The real-world testing in west Africa will go forward only if the vaccines prove safe and trigger an adequate immune-system response in volunteers during clinical trials that are either under way or planned in Europe, Africa and the US. The preliminary safety data is expected to become available by December.
One of the vaccines that Kieny mentioned,
Okairos AG, is being developed by the
US National Institutes of Health and GlaxoSmithKline from a modified
chimpanzee-cold virus and an Ebola protein. It is being made in Rome, according to
GSK, with clinical trials under way in Britain and Mali.
“We have other vaccine facilities around the world and we are seeing what we can do to ramp up production to commercial scale,” said Mary Anne Rhyne, GSK’s US director of external communications.
The second frontrunner, developed by the Public Health Agency of Canada and known as VSV-EBOV, has been sent to the US Walter Reed Army Institute of Research in Maryland for testing on healthy volunteers. It would also be tested shortly among volunteers in Switzerland, Germany, Gabon and Kenya, Kieny said.

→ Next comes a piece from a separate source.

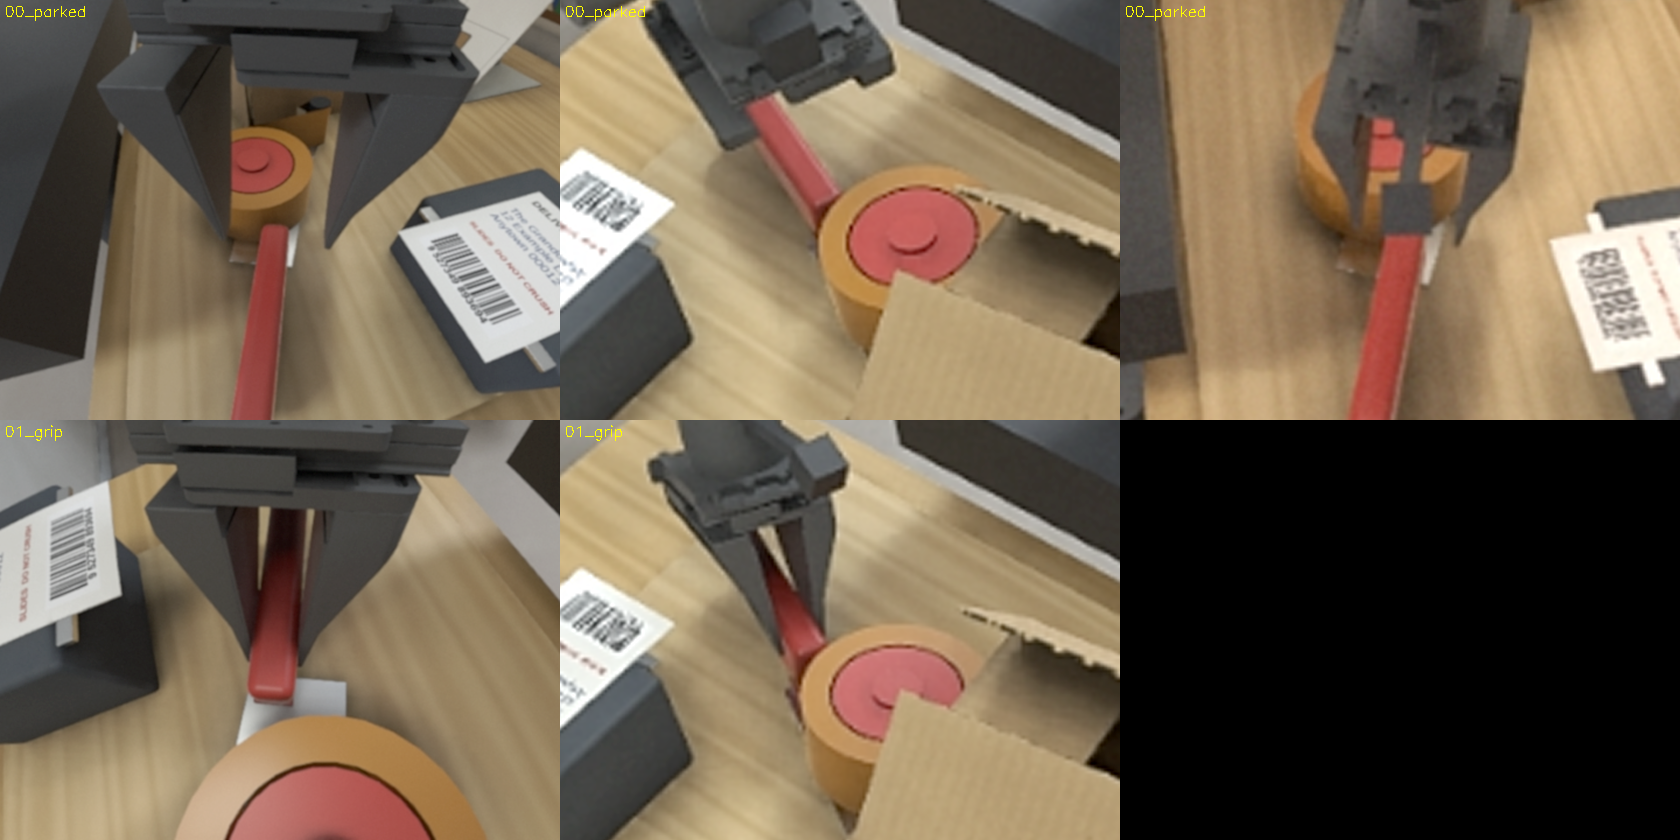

Separately, the Canadian drugmaker Tekmira Pharmaceuticals announced on Tuesday it had begun limited manufacturing of a therapeutic product targeting the Ebola-Guinea virus.
Tekmira said on Tuesday that the new product, part of its TKM-Ebola programme, would be available by early December. But it did not specify how many doses it was making, or whether it was a drug or vaccine. Its TKM-Ebola programme is aimed at developing a treatment to stop the virus replicating in an infected person.
The European Medicines Agency said on Monday it was ready to offer Ebola treatments and vaccines the benefits of “orphan” drug status – including extended market exclusivity – in a bid to encourage their development.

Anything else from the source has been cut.